Keywords: crystallization contaminants, triosephosphate isomerase, TIM
Abstract
Attempts to crystallize several mammalian proteins overexpressed in Escherichia coli revealed a common contaminant, triosephosphate isomerase, a protein involved in glucose metabolism. Even with triosephosphate isomerase present in very small amounts, similarly shaped crystals appeared in the crystallization drops in a number of polyethylene glycol-containing conditions. All of the target proteins were His-tagged and their purification involved immobilized metal-affinity chromatography (IMAC), a step that was likely to lead to triosephosphate isomerase contamination. Analysis of the triosephosphate isomerase crystals led to the structure of E. coli triosephosphate isomerase at 1.85 Å resolution, which is a significant improvement over the previous structure.
1. Introduction
Protein crystallization depends on numerous factors. The crystallizability of a given protein is still difficult to predict, although protein purity is considered to be an important factor in obtaining diffracting crystals of a particular protein. The introduction of expression tags greatly improves the purity of proteins produced for structural studies through the application of affinity columns. However, the presence of even small amounts of contaminants that crystallize easily may result in crystals of the contaminants instead of the target proteins. Structure determination of these crystals significantly detours projects, diverting resources and human time. There are several examples in the literature of the crystallization of contaminants of membrane proteins (Veesler et al., 2008 ▶; Psakis et al., 2009 ▶; Panwar et al., 2012 ▶), but relatively few documented examples of the crystallization of contaminants of soluble proteins (Lohkamp & Dobritzsch, 2008 ▶). The description of common crystallization contaminants will help to identify crystals of these contaminants during the early stages of a project, saving a significant amount of time and laboratory resources.

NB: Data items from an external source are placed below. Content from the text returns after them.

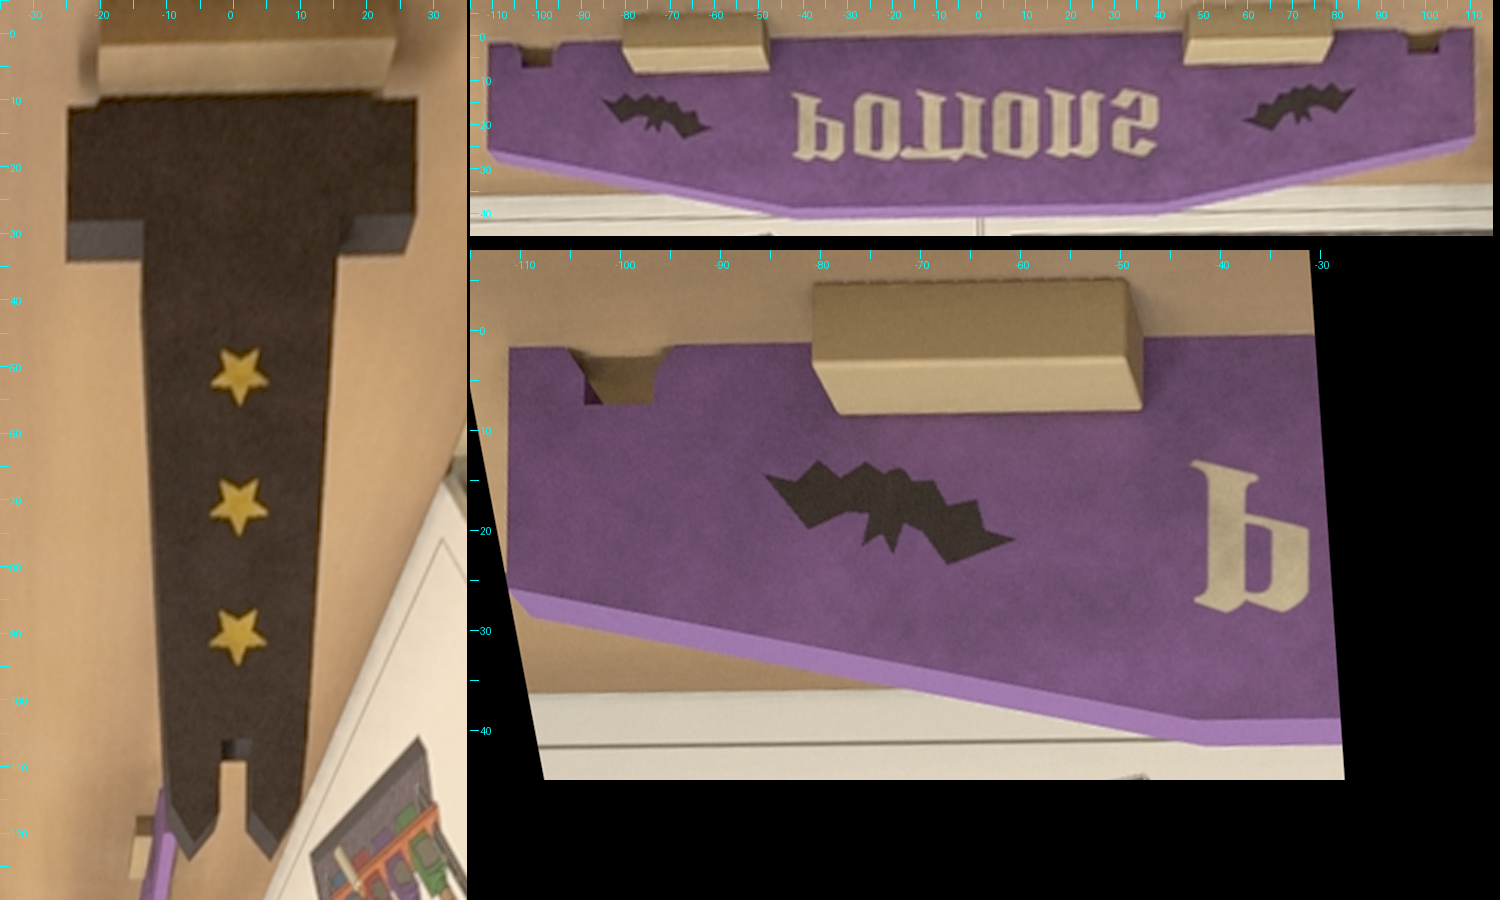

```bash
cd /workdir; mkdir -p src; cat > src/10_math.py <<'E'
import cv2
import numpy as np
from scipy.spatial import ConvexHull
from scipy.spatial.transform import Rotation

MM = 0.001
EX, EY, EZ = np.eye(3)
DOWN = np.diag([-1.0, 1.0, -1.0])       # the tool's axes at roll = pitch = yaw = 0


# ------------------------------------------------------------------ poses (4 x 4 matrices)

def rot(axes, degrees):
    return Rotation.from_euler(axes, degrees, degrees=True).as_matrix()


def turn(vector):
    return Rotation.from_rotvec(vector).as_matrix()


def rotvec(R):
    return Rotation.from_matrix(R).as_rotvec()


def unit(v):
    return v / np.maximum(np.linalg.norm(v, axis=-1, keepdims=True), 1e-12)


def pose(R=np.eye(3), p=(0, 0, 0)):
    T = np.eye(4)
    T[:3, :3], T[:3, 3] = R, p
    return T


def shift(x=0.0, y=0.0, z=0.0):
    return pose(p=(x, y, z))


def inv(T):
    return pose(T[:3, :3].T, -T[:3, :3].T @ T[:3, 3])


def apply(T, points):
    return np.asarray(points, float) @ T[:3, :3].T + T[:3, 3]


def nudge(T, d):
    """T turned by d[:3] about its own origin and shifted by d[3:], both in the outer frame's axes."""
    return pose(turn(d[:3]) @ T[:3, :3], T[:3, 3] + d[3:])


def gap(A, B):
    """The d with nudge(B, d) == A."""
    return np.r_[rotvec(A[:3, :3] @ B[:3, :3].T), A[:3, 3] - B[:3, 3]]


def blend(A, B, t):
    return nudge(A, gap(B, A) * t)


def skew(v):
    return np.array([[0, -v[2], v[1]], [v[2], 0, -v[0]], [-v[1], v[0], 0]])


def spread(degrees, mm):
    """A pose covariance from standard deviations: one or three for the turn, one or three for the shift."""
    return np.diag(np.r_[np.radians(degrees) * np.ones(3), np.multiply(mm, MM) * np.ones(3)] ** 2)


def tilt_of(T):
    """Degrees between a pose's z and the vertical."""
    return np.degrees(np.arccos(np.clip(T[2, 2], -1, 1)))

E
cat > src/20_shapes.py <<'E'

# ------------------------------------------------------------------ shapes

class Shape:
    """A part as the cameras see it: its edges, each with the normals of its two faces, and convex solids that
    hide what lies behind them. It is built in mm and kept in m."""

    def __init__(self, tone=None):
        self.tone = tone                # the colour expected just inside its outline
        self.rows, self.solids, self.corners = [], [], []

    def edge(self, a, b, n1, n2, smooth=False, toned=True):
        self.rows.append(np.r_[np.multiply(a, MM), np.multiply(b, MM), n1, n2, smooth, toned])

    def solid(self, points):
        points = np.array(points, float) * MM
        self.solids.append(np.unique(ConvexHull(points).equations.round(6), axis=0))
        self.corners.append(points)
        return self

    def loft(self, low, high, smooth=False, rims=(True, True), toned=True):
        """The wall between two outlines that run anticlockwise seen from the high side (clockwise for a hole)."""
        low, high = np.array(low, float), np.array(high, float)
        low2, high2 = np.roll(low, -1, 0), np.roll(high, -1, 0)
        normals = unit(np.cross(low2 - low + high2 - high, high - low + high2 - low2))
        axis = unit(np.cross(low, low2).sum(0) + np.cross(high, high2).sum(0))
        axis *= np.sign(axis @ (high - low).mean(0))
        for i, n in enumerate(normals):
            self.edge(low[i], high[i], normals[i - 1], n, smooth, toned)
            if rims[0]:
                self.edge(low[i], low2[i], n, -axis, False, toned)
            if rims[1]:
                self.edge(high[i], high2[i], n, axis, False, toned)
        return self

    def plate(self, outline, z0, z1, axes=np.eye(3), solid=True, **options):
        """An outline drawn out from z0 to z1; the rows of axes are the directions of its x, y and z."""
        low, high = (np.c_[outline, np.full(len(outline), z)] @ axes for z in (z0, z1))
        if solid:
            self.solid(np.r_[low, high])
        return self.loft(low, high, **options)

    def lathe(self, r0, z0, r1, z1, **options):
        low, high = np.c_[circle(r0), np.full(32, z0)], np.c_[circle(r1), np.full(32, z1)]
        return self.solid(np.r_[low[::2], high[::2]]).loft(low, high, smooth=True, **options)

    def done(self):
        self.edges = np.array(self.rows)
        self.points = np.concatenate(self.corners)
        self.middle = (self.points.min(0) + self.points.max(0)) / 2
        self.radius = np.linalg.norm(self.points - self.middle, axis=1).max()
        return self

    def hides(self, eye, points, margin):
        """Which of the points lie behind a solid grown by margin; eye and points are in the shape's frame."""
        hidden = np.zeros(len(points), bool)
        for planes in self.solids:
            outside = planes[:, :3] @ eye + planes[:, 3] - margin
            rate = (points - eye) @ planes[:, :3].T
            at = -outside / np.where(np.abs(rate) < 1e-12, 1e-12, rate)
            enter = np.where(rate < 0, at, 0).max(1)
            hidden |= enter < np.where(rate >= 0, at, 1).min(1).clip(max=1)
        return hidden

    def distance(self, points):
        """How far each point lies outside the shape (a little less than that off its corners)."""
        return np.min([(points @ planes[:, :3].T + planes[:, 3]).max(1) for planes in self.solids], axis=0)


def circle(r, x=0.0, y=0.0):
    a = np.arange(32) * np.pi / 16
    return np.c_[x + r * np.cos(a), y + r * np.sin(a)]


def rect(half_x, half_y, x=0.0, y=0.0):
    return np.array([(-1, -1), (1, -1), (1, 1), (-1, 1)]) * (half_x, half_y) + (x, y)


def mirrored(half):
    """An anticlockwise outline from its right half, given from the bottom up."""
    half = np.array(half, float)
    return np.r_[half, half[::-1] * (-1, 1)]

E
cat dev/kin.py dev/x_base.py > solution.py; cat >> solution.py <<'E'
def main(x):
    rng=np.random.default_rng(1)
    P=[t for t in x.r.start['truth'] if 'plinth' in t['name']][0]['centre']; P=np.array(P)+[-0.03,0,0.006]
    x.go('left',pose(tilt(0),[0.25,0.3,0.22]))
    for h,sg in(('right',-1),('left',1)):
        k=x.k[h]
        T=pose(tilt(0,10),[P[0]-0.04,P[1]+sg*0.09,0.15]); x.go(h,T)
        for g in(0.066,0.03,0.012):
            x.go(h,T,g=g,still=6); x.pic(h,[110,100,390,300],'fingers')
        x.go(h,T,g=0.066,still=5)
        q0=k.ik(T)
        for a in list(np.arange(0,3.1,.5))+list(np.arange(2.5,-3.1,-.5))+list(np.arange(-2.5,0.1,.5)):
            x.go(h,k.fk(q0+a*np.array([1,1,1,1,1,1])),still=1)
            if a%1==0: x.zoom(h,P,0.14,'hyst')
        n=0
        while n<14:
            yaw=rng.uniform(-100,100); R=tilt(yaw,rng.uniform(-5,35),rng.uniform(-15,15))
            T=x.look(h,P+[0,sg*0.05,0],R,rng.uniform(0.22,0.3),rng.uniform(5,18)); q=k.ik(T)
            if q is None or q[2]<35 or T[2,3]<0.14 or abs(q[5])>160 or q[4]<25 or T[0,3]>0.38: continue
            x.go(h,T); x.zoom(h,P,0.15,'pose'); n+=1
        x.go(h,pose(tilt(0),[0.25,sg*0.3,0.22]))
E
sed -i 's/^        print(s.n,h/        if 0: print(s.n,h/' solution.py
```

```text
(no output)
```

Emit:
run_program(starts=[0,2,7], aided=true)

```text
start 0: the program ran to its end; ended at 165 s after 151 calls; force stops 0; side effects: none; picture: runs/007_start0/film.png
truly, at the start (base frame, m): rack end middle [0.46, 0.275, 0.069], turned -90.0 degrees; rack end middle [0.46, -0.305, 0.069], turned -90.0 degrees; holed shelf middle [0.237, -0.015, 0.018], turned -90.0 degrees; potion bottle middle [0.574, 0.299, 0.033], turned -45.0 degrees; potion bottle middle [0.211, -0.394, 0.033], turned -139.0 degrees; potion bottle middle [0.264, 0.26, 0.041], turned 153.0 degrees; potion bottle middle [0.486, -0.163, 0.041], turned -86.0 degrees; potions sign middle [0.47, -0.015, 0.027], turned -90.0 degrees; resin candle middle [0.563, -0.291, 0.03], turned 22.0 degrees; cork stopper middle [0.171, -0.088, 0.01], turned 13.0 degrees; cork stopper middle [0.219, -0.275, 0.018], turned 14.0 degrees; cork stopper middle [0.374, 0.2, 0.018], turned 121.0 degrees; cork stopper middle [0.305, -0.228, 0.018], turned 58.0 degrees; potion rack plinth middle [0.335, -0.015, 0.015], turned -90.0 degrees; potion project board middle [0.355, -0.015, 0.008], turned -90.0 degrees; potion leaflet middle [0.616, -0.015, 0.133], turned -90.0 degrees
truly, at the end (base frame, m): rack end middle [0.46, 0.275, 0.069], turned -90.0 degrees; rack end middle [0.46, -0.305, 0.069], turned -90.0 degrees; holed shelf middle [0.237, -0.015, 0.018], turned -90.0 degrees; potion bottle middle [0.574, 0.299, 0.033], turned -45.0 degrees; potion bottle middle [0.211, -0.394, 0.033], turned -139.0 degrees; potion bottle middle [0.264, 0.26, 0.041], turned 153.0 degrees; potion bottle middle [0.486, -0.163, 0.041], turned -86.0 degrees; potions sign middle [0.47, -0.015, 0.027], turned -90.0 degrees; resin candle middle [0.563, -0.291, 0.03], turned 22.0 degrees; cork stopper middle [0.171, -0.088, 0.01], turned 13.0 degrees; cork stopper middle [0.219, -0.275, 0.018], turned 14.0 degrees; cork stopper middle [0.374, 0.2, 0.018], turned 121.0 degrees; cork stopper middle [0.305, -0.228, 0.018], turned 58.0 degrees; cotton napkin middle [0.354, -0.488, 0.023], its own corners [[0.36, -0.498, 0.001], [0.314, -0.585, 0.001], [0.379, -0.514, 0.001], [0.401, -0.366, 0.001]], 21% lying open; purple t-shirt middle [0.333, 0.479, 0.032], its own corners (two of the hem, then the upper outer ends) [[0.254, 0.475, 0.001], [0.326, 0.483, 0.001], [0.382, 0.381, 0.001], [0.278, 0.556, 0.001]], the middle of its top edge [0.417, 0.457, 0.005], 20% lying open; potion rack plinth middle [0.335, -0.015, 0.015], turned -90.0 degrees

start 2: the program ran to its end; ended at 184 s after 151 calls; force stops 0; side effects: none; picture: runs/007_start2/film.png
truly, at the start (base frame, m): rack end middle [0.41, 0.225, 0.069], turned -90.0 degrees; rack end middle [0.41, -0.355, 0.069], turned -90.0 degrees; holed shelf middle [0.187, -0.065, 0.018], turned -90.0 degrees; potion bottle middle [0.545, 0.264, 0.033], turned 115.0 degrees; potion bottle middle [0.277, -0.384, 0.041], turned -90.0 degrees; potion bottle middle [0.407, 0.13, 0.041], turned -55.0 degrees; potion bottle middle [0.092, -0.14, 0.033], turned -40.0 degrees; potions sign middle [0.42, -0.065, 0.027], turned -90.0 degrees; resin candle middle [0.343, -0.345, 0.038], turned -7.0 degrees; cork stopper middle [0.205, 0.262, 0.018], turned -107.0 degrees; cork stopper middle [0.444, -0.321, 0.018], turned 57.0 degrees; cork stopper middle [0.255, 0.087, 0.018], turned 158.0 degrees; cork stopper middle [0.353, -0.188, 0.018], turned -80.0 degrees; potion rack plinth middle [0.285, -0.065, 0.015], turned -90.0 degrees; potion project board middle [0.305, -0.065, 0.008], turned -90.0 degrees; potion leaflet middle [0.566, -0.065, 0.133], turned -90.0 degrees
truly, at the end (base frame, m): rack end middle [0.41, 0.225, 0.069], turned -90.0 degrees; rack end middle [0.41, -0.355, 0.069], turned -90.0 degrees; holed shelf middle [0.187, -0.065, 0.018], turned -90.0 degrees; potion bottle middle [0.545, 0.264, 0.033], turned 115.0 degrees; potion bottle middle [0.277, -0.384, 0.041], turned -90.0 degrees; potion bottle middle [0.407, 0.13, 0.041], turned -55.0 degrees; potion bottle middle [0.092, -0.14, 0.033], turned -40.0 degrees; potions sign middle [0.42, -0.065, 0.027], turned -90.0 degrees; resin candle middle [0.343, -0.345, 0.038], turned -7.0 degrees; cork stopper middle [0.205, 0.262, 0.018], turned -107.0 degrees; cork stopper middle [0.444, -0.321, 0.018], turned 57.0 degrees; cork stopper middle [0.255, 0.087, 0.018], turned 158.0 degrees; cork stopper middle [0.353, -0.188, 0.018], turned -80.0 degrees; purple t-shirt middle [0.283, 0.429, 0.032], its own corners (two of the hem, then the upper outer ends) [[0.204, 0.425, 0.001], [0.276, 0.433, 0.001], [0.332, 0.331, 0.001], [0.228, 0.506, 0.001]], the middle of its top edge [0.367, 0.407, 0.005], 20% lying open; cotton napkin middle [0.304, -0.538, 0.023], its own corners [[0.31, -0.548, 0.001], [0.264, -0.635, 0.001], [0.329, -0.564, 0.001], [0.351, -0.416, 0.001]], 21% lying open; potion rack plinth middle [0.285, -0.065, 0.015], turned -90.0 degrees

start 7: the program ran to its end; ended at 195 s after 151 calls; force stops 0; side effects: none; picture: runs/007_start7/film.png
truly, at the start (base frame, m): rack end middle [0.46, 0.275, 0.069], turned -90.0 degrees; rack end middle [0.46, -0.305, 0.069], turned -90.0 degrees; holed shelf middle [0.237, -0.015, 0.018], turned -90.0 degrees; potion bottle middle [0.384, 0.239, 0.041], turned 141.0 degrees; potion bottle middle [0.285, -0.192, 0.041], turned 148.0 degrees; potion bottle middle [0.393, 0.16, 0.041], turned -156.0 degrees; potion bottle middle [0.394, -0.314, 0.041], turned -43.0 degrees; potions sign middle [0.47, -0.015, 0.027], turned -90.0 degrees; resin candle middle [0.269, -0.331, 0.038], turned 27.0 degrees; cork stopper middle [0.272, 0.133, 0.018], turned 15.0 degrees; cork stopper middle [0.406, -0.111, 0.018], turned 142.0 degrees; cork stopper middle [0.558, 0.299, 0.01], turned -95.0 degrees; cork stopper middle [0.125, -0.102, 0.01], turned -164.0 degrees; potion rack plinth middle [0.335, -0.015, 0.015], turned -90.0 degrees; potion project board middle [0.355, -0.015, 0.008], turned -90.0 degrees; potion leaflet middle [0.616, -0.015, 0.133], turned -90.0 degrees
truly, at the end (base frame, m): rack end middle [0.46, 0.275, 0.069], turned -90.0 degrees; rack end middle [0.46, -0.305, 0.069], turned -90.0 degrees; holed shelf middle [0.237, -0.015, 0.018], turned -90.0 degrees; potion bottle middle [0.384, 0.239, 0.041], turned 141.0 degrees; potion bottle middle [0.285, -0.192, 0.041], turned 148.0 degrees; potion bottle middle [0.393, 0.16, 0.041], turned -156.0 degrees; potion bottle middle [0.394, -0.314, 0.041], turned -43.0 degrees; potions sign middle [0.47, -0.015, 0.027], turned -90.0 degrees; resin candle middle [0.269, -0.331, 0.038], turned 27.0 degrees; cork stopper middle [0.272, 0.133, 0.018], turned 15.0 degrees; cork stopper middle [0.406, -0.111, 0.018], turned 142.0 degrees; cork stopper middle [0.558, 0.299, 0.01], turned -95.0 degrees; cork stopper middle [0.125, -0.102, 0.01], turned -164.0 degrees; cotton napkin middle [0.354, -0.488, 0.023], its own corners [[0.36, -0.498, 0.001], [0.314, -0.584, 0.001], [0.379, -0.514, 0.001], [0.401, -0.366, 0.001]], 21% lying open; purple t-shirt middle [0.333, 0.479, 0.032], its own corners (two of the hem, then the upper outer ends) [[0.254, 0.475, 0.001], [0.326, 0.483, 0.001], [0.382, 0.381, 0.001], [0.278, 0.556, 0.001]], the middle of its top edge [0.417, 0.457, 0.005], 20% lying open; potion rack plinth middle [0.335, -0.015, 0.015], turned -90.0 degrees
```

Here, we found the same type of crystals during crystallization trials of four different proteins. Structure determination at 1.85 Å resolution identified the crystallized protein as E. coli triosephosphate isomerase (TIM). TIM is a glycolytic enzyme that catalyzes the isomerization of dihydroxyacetone phosphate (DHAP) to d-glyceraldehyde 3-phosphate (GAP) (for a recent review, see Wierenga et al., 2010 ▶). In all cases, TIM crystallized in a range of polyethylene glycol (PEG)-containing crystallization conditions in the same crystal form.
2. Materials and methods
2.1. Cloning, protein expression and purification
The 46.7 kDa mouse calreticulin (residues 18–416) was cloned into pET15b (Novagen) and expressed in E. coli BL21(DE3) in rich (LB) medium as an N-terminally His-tagged fusion protein. Bacterial cultures were grown at 310 K with shaking until the absorbance measured at 600 nm reached 0.7. Protein expression was induced with 1 mM isopropyl β-d-1-thiogalactopyranoside and the cultures were shaken for 4 h at 303 K.
The 26.8 kDa N-terminal fragment of human PDIR (residues 29–256) was cloned into pET15b (Novagen) and expressed in E. coli BL21(DE3) in rich (LB) medium as an N-terminally His-tagged fusion protein. Bacterial cultures were grown at 310 K with shaking until the absorbance measured at 600 nm reached 0.7. Protein expression was induced with 1 mM isopropyl β-d-1-thiogalactopyranoside and the cultures were shaken for 4 h at 303 K.
The 58.3 kDa human PDIR (residues 22–519) was cloned into pET23b (Novagen) and expressed in E. coli Rosetta-gami 2 in rich (LB) medium as an N-terminally His-tagged fusion protein. Bacterial cultures were grown at 310 K with shaking until the absorbance measured at 600 nm reached 0.7. Protein expression was induced with 1 mM isopropyl β-d-1-thiogalactopyranoside and the cultures were shaken overnight at 289 K.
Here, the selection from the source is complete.